According to Victor Stanculescu, a general who held senior posts in the first post-communist government, the couple's fate was decided in a defence ministry toilet early on Christmas Day.

"It was the only safe place to talk," Stanculescu said.

Hours later he was standing in the cold in Targoviste to hand pick the executioners, while inside the barracks a few plastic wood veneer tables were being assembled in preparation for a show trial that was later broadcast to the nation.

"Stanculescu singled three of us out and took us to one side," Gheorghiu told Reuters. "The Ceausescus were inside, he told us, and they were about to be condemned to death."

After learning the nature of their mission all three men - Gheorghiu, Carlan and their colleague Ionel Boeru - were terrified. Not so much by the task, but by what might follow.

"We didn't trust anyone," Gheorghiu said. "We thought we'd be killed as soon as the job was done."

They waited in a corridor while prosecutor Gica Popa, who died mysteriously a few months later, accused the Ceausescus of genocide and bleeding Romania dry. The lawyer appointed to defend them, who was shunned by his "clients", joined in too.

"The trial was just as Stalinist as the way Ceausescu ran the country," Carlan said. It was over in less than an hour.

CRUMPLED CORPSES

Video footage of the proceedings, parts of it deemed too shocking for a television airing, shows the Ceausescus spitting defiance throughout, right up until the moment their wrists were bound with lengths of old rope as they were dragged outside.

"They thought we were complete nobodies," Gheorghiu said. "I hated them both with such a passion I couldn't control myself."

Nicolae, 71, walked from the courtroom singing snatches from the Internationale, a socialist anthem, and proclaiming history would judge him well. His wife, the more feared of the two, was less resigned, screaming at everyone to go to hell.

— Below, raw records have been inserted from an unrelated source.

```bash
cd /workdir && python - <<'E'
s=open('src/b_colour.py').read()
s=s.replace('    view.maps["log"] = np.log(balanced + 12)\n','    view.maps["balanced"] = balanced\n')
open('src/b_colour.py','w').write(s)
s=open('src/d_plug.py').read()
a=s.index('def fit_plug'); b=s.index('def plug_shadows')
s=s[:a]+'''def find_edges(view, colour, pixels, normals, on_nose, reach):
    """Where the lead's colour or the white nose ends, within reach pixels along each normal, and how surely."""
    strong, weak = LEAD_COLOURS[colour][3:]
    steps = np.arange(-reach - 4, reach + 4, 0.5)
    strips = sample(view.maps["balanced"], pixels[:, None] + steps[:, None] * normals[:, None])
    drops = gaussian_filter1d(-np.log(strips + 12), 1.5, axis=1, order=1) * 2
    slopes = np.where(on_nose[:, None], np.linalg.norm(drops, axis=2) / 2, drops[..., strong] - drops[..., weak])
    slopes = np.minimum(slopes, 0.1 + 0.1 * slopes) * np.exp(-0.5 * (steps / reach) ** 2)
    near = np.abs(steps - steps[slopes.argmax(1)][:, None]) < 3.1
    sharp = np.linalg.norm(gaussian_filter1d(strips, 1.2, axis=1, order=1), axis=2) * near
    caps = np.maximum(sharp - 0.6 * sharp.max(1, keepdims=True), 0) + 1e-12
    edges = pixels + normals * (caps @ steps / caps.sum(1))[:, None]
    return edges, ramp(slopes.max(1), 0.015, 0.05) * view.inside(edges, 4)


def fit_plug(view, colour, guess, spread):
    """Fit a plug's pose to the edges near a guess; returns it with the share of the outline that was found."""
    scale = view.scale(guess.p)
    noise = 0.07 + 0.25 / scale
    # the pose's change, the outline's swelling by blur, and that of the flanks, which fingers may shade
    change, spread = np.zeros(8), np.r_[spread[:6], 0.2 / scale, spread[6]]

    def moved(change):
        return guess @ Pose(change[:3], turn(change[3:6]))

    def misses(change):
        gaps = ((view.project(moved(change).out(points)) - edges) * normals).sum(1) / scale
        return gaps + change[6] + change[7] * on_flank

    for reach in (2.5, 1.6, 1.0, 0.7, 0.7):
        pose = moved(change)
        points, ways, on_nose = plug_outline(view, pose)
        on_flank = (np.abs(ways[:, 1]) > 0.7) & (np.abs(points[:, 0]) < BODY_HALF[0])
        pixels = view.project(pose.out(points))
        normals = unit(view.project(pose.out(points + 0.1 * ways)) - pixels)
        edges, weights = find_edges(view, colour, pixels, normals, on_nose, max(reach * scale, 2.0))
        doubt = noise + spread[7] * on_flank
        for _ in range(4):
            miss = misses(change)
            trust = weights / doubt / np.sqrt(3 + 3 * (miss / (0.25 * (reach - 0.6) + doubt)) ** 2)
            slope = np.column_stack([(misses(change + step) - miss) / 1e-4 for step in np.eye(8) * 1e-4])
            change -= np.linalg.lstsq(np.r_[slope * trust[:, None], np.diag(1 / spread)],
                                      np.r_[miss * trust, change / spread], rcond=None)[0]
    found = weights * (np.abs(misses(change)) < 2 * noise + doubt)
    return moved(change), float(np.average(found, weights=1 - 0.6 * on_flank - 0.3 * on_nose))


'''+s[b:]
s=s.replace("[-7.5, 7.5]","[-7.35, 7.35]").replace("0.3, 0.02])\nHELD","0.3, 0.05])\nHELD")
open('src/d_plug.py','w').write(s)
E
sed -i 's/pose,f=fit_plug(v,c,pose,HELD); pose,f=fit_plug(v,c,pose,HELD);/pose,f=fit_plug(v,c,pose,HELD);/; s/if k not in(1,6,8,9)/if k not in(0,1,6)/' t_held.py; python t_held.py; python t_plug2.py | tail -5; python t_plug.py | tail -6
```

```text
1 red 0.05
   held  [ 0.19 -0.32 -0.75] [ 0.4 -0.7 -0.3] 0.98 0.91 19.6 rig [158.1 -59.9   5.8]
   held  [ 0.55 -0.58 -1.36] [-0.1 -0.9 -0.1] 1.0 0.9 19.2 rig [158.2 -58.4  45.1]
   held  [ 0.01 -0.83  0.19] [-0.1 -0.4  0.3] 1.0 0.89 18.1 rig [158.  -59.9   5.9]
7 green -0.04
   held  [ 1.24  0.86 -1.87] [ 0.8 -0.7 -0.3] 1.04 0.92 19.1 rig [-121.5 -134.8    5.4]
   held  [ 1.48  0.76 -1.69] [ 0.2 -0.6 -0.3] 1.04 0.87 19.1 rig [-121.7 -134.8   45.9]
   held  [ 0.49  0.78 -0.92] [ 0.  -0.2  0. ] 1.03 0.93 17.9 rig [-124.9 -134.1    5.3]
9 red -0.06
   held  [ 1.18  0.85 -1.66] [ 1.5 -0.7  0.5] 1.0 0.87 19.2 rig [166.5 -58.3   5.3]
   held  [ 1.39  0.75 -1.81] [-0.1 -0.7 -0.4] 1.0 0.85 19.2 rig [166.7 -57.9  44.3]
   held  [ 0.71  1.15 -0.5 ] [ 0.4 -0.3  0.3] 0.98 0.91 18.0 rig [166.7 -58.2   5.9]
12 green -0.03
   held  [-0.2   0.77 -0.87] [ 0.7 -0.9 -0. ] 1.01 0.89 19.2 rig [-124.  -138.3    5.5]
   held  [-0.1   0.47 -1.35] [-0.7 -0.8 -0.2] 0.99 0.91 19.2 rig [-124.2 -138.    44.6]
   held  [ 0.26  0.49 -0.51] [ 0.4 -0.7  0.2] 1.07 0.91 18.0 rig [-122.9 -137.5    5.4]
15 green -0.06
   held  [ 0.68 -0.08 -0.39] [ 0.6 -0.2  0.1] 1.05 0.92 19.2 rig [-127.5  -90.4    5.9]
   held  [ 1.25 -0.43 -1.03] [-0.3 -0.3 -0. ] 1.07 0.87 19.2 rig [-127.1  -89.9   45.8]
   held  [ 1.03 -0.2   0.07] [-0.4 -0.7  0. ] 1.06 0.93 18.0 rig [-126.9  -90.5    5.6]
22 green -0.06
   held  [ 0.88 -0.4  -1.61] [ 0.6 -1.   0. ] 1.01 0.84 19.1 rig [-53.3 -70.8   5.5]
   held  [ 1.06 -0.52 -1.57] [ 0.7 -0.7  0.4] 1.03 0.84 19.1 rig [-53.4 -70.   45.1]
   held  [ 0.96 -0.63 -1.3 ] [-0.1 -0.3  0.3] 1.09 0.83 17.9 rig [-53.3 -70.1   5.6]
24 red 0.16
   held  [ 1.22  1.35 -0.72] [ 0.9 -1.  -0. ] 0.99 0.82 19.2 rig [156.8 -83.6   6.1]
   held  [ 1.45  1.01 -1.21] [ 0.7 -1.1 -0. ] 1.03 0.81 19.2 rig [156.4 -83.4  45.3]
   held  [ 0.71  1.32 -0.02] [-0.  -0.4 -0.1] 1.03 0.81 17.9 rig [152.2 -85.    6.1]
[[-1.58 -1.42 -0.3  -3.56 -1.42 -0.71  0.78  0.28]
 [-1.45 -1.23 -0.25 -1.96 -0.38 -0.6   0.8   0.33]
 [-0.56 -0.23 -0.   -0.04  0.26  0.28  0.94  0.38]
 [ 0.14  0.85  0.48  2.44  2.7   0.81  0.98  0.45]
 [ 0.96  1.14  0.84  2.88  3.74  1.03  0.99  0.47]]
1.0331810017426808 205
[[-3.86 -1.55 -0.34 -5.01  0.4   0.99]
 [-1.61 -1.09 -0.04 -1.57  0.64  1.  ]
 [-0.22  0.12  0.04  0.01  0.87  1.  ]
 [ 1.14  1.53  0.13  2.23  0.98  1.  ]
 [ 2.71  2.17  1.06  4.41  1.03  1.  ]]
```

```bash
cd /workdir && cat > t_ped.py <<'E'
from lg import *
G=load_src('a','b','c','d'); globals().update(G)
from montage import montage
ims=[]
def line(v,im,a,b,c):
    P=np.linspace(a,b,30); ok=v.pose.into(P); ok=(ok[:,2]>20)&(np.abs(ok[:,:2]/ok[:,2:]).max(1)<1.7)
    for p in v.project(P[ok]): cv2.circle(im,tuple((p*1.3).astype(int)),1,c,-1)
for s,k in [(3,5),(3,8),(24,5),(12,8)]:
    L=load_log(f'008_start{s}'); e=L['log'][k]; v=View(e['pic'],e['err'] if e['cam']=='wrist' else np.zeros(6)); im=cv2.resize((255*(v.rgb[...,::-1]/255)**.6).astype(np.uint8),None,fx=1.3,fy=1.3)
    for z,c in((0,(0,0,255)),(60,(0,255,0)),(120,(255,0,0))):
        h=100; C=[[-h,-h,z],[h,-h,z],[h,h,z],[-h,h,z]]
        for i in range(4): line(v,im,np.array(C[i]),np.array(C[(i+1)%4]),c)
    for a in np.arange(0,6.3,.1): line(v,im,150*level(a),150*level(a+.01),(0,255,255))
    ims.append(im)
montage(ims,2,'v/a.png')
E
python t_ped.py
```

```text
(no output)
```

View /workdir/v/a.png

Seconds later they were crumpled corpses beside a muddy wall - Nicolae buckled backwards on his knees staring at the sky and Elena slumped sideways in a pool of her own blood.

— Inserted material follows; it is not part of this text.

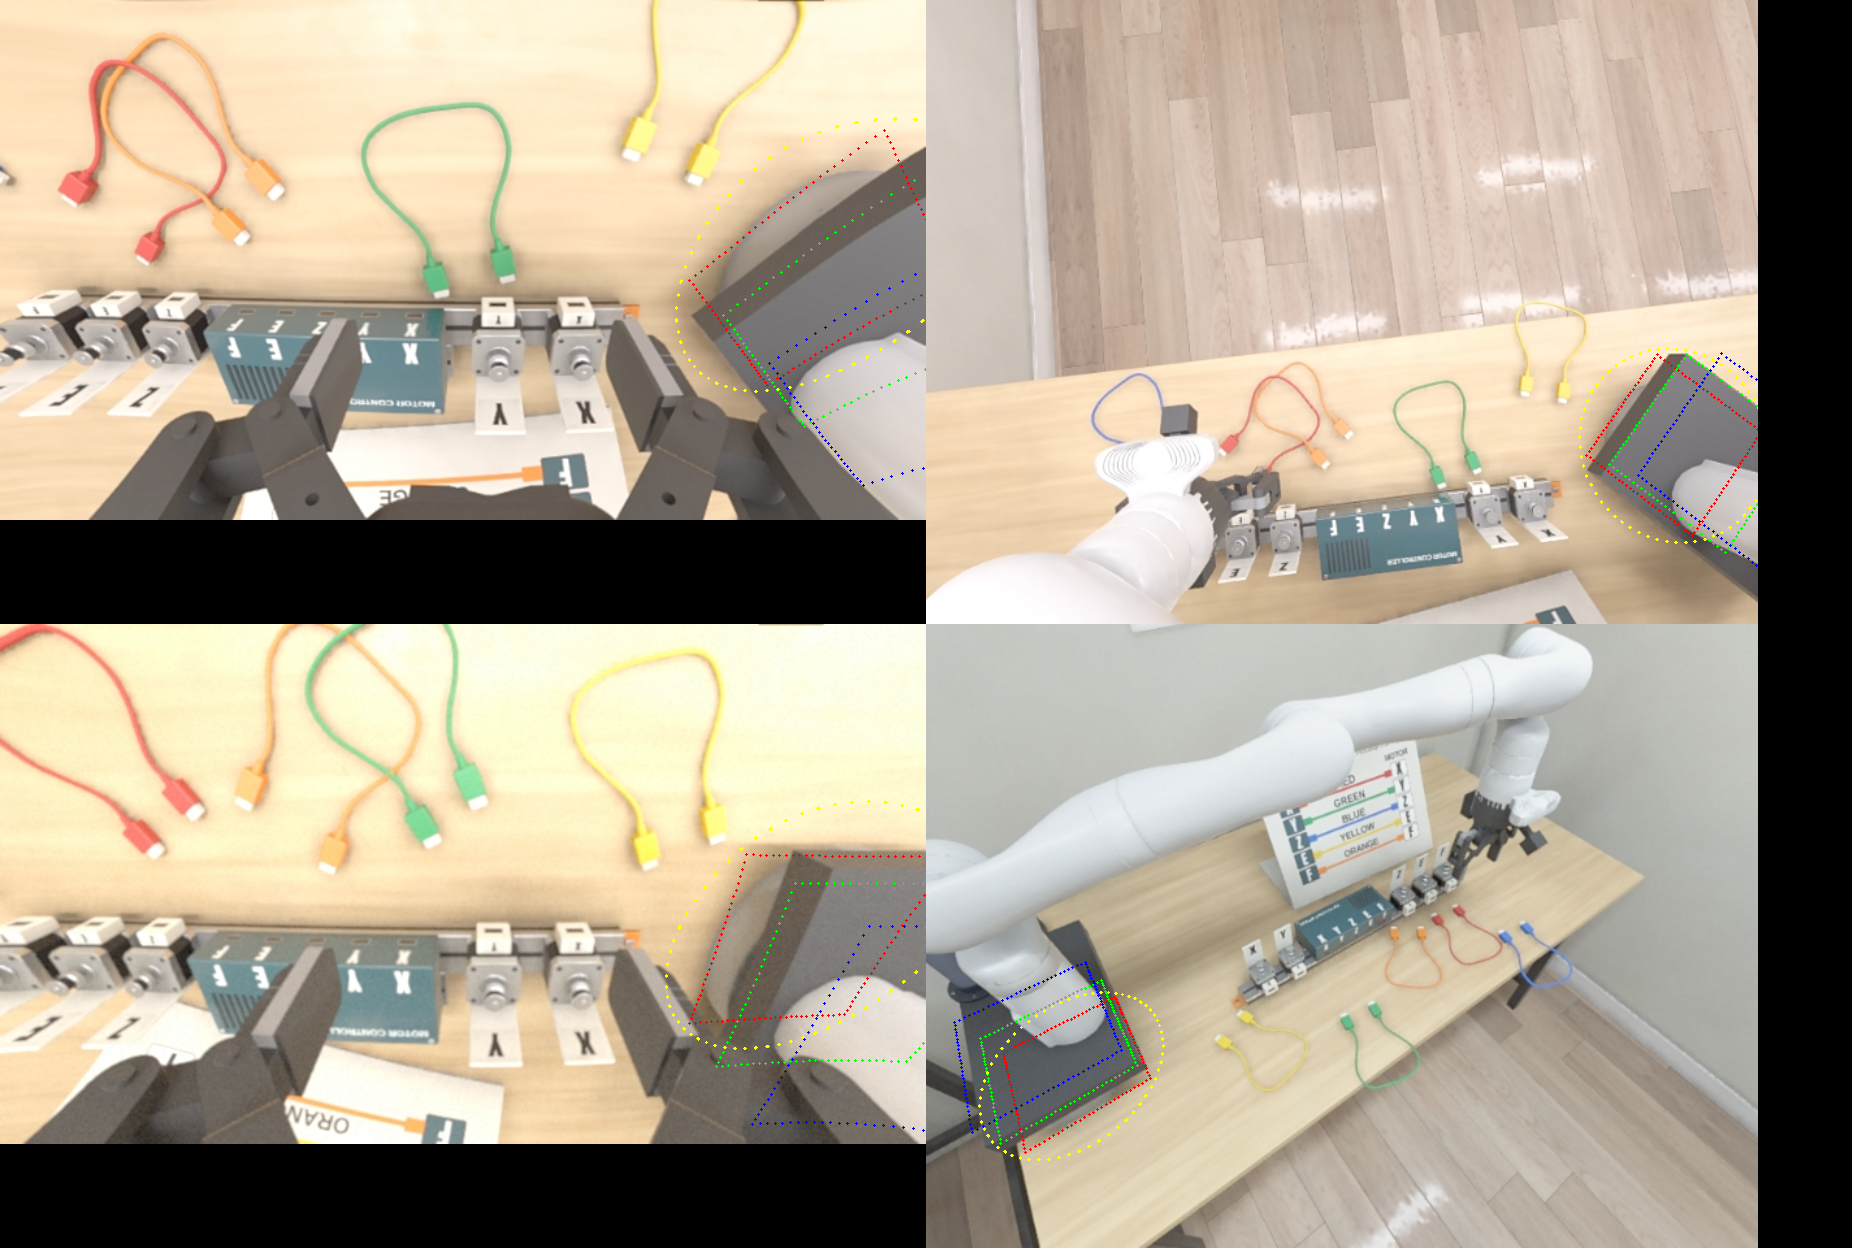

"They said they wanted to die together so we lined them up, took six paces back and simply opened fire. No one ordered us to start, we were just told to get it over with," Gheorghiu said.

"I put seven bullets into him and then emptied the rest of my magazine into her head," Carlan said. "Bits of her brain were spattered here on the floor," he added, surveying the cracked cement beneath a wall still pockmarked with bullet holes.

"Then people from all directions started shooting," he said. "I was scared but I had this huge sense of relief. I could feel the hopes of 23 million people pumping through my veins."

But euphoria soon gave way to distress and later anger - much of it directed at Ion Iliescu, the leader of the anti-Ceausescu faction which surfaced in December 1989.

"We made it possible for him to take power and he hasn't even bothered to thank us, let alone reward us," Gheorghiu said.

"The worst thing is I even believed in his programmes and look at the results. Romania is worse off and so are we."

BITTER LEGACY

Gheorghiu and Carlan are not alone in struggling to come to terms with the events of 1989. No one has been officially declared responsible for over 1,000 deaths in the revolution and living standards have slumped for all but a handful of new rich.

"How am I supposed to live? By scrounging off my mother’s pension of 500,000 lei ($16) a month?" asked Carlan. "I have three kids to support."

Although rich in natural resources, Romania has not yet recovered from Ceausescu's warped brand of economics, especially his 1980s decision to pay off all foreign debts by strangling domestic consumption and exporting as much as possible.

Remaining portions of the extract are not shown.